Уже четыре месяца Жак и Северина жили в атмосфере все возраставшей страсти. Они как бы возродились к новой жизни и предавались радости со всей непосредственностью юных сердец, с удивительной наивностью первой любви, когда даже мимолетная ласка приводит в трепет. Они будто состязались в самоотверженной преданности. Жак больше не сомневался, что к нему наконец пришло исцеление от страшного наследственного недуга, — ведь он уже давно обладал Севериной, и ни разу мысль об убийстве не смутила его душу. Должно быть, обладание женщиной обуздало кровожадный инстинкт. А может, возникающая в мрачных глубинах сознания человека-зверя жажда убить равносильна жажде обладать? Слишком невежественный, он и не пытался рассуждать об этом, не решался приоткрыть врата в бездну ужаса. Порою, держа в объятиях Северину, он неожиданно вспоминал о том, что она совершила, — об убийстве, в котором она безмолвно созналась на скамье в Батиньольском сквере; и ни разу он не испытал желания узнать подробности. Она же, напротив, как будто больше и больше терзалась потребностью обо всем рассказать ему. Когда Северина судорожно прижимала Жака к себе, он чувствовал, что ее буквально распирает трепетное желание доверить ему свою тайну, что она так страстно приникает к нему в надежде освободиться от того, что ее душит. По спине Северины пробегала дрожь, ее грудь сладострастно вздымалась, а с губ слетали глухие стоны. Она содрогалась от страсти, а он понимал, что еще мгновение — и она заговорит. И тогда он поспешно закрывал ей рот поцелуем, как бы накладывая печать молчания. Им владела тревога: не встанет ли эта тайна между ними? Кто может поручиться, что она не разрушит их счастье? Он предчувствовал опасность, и дрожь охватывала его при одной мысли, что ему придется вместе с нею ворошить кровавое прошлое. А она, по-видимому, угадывала его опасения: сильнее прижимаясь к нему, она делалась еще более ласковой, еще более послушной, как жрица любви, созданная единственно для того, чтобы любить и быть любимой. И такая безумная страсть овладевала ими, что, сплетаясь, они порою теряли сознание.

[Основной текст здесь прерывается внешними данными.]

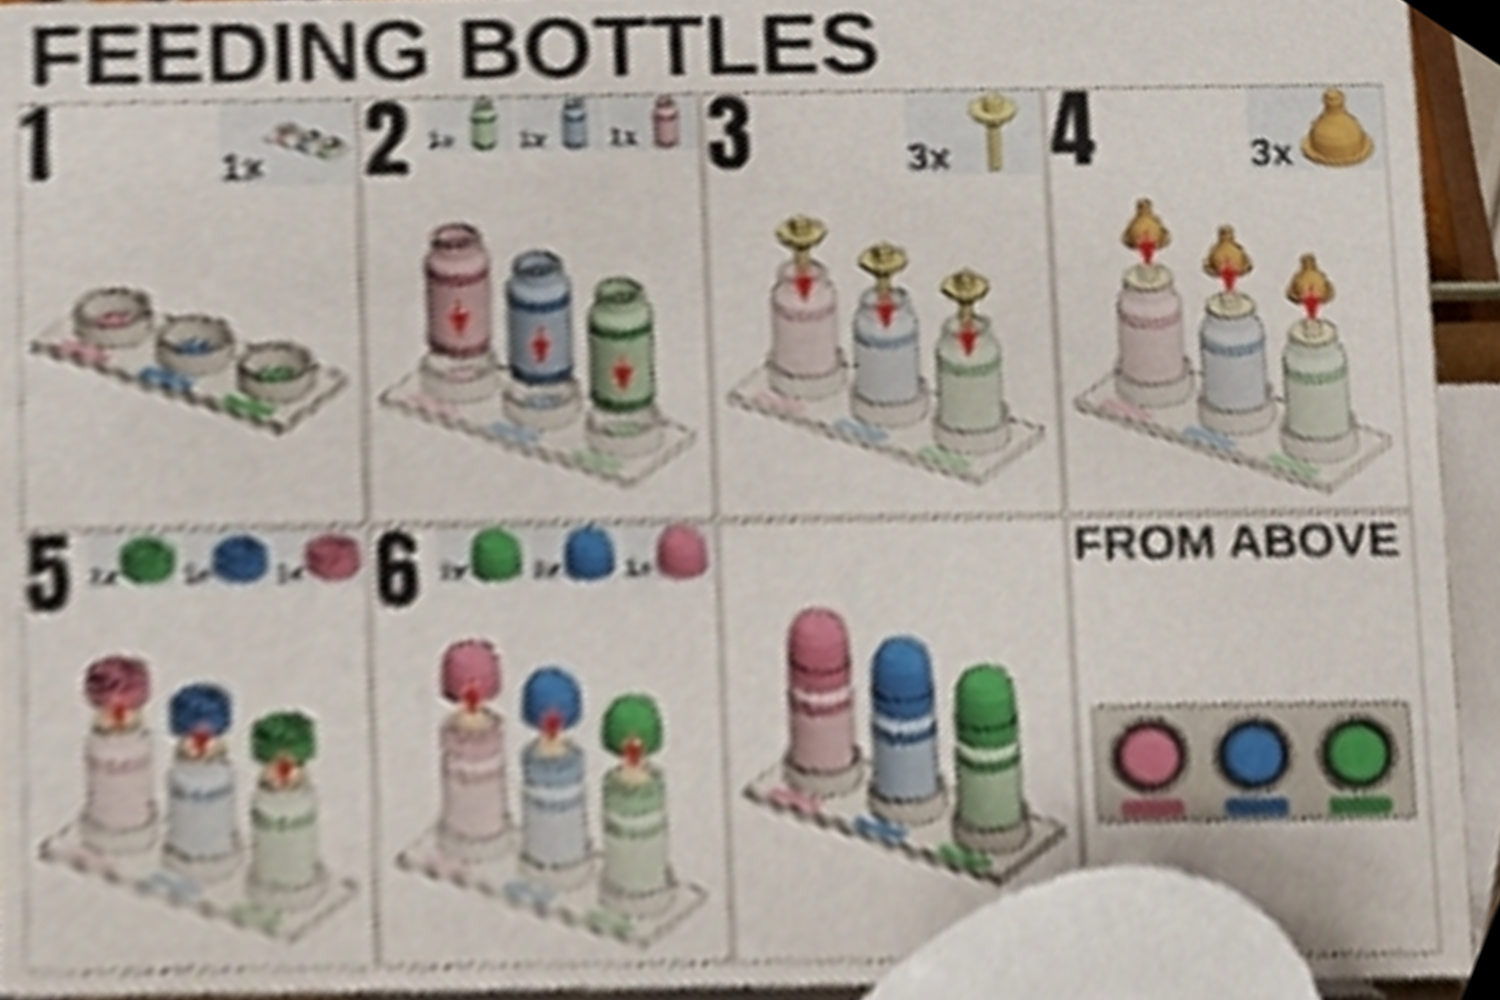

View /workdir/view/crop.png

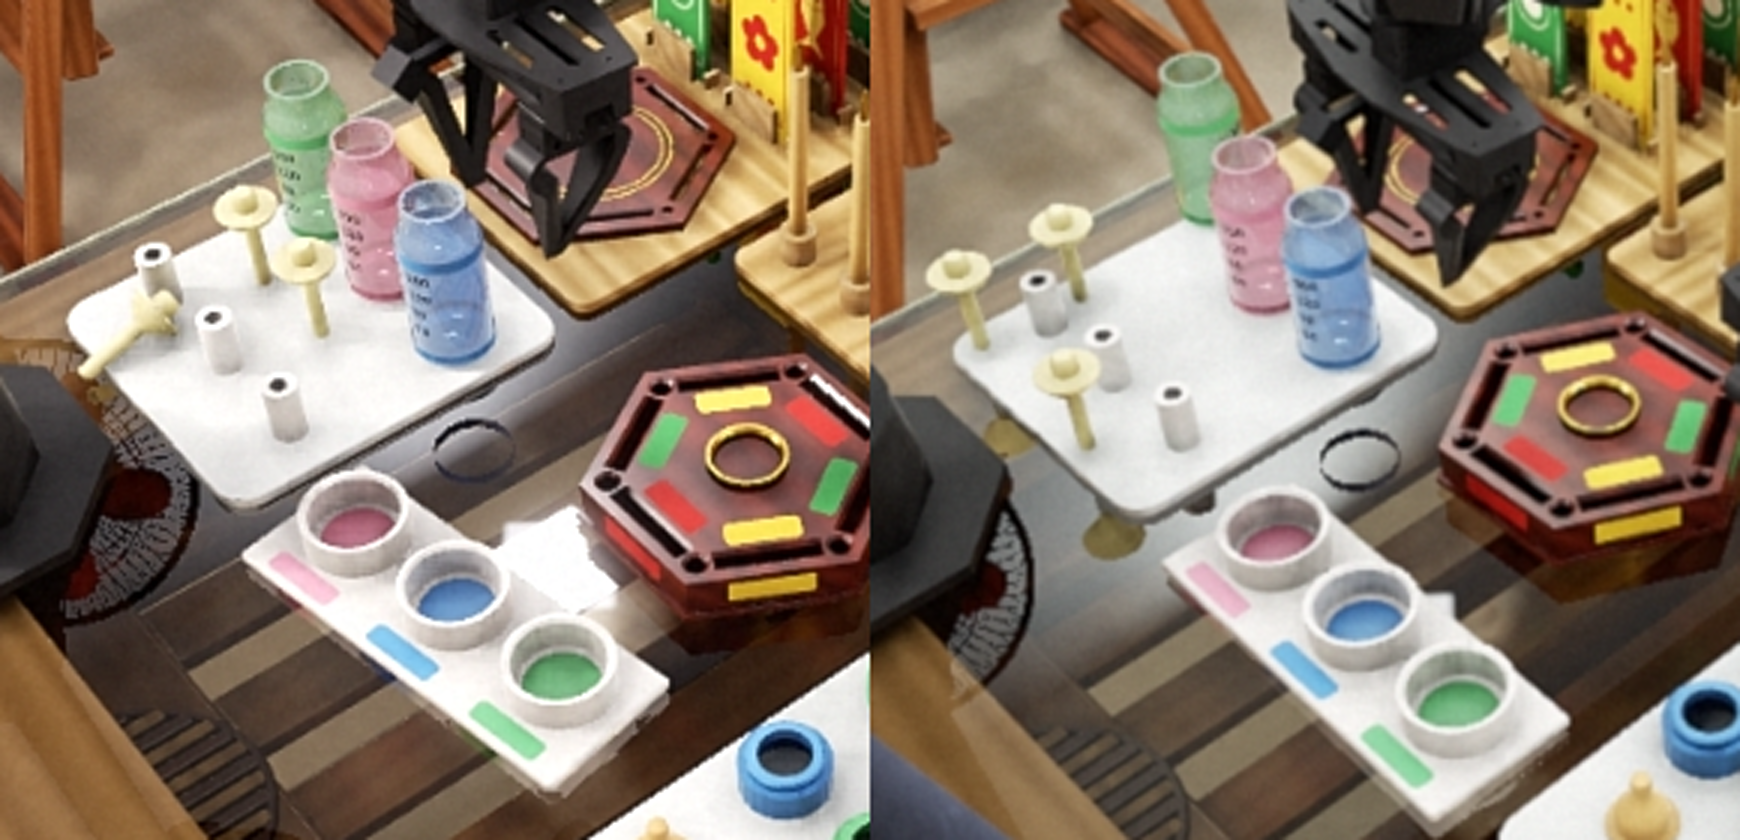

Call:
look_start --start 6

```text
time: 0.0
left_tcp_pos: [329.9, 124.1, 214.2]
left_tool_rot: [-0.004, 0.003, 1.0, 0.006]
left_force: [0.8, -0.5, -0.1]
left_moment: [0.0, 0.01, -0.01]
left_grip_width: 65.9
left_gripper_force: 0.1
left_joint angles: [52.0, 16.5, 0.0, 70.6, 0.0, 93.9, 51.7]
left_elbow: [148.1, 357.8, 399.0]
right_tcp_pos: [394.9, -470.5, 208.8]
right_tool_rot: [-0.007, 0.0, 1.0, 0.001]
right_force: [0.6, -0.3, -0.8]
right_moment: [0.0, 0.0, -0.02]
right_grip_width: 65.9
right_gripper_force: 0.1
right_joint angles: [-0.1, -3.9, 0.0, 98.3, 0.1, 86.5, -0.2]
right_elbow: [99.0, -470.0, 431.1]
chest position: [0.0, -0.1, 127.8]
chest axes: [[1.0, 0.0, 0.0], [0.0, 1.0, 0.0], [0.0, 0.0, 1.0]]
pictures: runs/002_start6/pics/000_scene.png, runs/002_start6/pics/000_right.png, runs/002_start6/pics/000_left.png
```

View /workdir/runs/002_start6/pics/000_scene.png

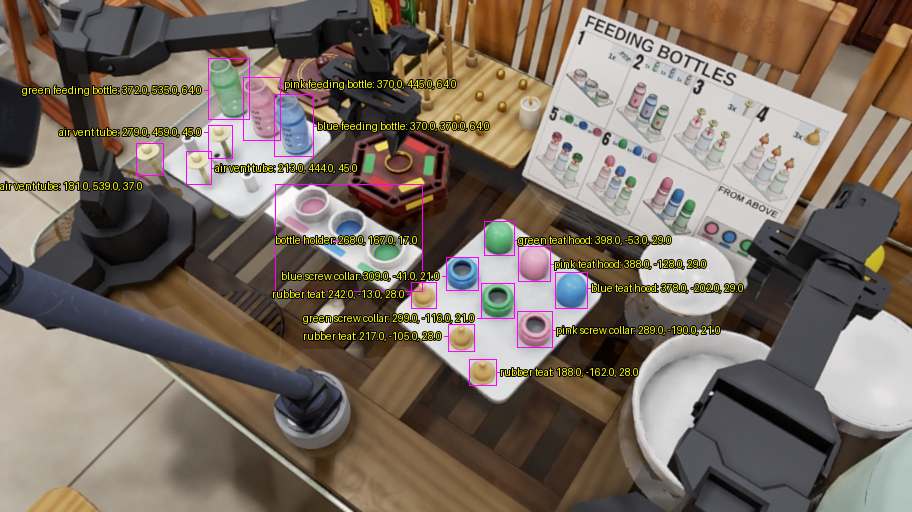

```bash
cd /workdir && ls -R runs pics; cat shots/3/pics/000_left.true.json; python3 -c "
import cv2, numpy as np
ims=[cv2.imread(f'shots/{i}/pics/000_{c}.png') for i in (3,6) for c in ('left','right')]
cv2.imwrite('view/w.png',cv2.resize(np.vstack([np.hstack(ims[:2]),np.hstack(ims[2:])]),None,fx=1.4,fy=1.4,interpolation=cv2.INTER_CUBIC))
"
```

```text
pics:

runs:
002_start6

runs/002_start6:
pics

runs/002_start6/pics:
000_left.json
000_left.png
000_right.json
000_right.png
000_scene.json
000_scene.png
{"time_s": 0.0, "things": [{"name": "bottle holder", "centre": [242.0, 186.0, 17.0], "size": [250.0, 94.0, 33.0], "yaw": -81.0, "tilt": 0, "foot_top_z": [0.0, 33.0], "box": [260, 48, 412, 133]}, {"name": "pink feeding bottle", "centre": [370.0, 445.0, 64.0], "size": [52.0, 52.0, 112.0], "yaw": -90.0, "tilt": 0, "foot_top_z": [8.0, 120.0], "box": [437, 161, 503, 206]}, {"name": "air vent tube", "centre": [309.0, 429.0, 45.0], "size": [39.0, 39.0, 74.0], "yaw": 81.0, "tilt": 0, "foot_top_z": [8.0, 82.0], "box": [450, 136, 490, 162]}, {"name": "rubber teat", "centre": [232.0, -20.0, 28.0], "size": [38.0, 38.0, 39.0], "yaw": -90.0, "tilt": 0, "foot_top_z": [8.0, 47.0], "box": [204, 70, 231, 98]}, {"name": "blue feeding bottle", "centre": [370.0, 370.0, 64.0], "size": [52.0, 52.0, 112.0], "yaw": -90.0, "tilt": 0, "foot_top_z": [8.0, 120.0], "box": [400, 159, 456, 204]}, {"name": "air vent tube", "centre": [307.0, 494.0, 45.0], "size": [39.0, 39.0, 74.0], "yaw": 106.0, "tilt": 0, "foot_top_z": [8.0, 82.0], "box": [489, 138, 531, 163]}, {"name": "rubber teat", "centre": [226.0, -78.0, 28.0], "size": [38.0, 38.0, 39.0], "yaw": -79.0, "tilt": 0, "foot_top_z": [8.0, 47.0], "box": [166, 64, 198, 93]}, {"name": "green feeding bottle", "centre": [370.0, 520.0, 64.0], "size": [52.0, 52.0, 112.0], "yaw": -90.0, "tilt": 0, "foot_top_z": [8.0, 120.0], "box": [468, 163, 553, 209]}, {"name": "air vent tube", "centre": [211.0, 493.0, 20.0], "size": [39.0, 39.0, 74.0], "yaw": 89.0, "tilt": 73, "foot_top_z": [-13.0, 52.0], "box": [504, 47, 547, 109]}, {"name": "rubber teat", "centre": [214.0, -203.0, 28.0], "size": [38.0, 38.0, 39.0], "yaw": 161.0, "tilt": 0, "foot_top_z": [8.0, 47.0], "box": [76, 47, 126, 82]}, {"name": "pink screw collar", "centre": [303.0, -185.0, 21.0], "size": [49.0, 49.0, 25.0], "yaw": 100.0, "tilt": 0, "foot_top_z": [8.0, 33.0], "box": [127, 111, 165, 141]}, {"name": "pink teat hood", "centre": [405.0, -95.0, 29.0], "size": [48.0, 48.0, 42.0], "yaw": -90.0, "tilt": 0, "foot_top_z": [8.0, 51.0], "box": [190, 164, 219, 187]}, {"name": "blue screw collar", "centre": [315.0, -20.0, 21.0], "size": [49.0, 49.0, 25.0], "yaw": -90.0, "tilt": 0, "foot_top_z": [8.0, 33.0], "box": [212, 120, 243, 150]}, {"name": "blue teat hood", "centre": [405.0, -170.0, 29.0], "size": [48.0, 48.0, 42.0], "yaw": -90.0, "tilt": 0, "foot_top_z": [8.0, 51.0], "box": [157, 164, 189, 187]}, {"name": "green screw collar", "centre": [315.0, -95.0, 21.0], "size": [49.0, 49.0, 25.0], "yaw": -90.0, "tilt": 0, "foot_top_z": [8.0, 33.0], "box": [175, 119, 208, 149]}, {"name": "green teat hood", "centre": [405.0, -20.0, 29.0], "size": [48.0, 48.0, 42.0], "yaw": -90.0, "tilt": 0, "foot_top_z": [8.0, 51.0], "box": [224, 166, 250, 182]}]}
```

Начиная с лета Рубо еще больше раздался и обрюзг; в то время как к его жене возвращалась веселость и свежесть двадцатилетней девушки, он старел на глазах и делался все мрачнее. По словам Северины, ее муж за последние четыре месяца неузнаваемо переменился. Он, как и прежде, сердечно пожимал руку машинисту, усиленно приглашал его домой и радовался, видя за столом. Однако Рубо этого было уже недостаточно, чтобы разогнать скуку, и он часто, торопливо дожевывая последний кусок, поднимался, оставлял жену с приятелем и уходил, говоря, что ему душно и что он хочет подышать свежим воздухом. В действительности же Рубо стал теперь завсегдатаем небольшого кафе на бульваре Наполеона, где его всегда поджидал полицейский комиссар Кош. Рубо выпивал немного, всего несколько рюмок рома, но в нем проснулся интерес к карточной игре, который мало-помалу превращался в страсть. Он оживлялся и забывал обо всем, лишь беря карты в руки, и партии в пикет следовали одна за другой. Завзятый игрок, Кош убедил его играть на интерес; условились по сто су за партию, и только тут Рубо с изумлением обнаружил, как плохо он знал себя: им овладел бешеный азарт, лихорадочное желание выигрывать деньги, которое разрушает человека, побуждая его ставить на карту свое положение и даже жизнь. Пока это еще не отражалось на его службе: он уходил в кафе сразу после дежурства, и в те дни, когда не работал по ночам, возвращался домой в два или в три часа утра. Северина на это не жаловалась, она упрекала мужа только за то, что он приходит все более угрюмым; дело в том, что Рубо на редкость не везло, и в конце концов он залез в долги.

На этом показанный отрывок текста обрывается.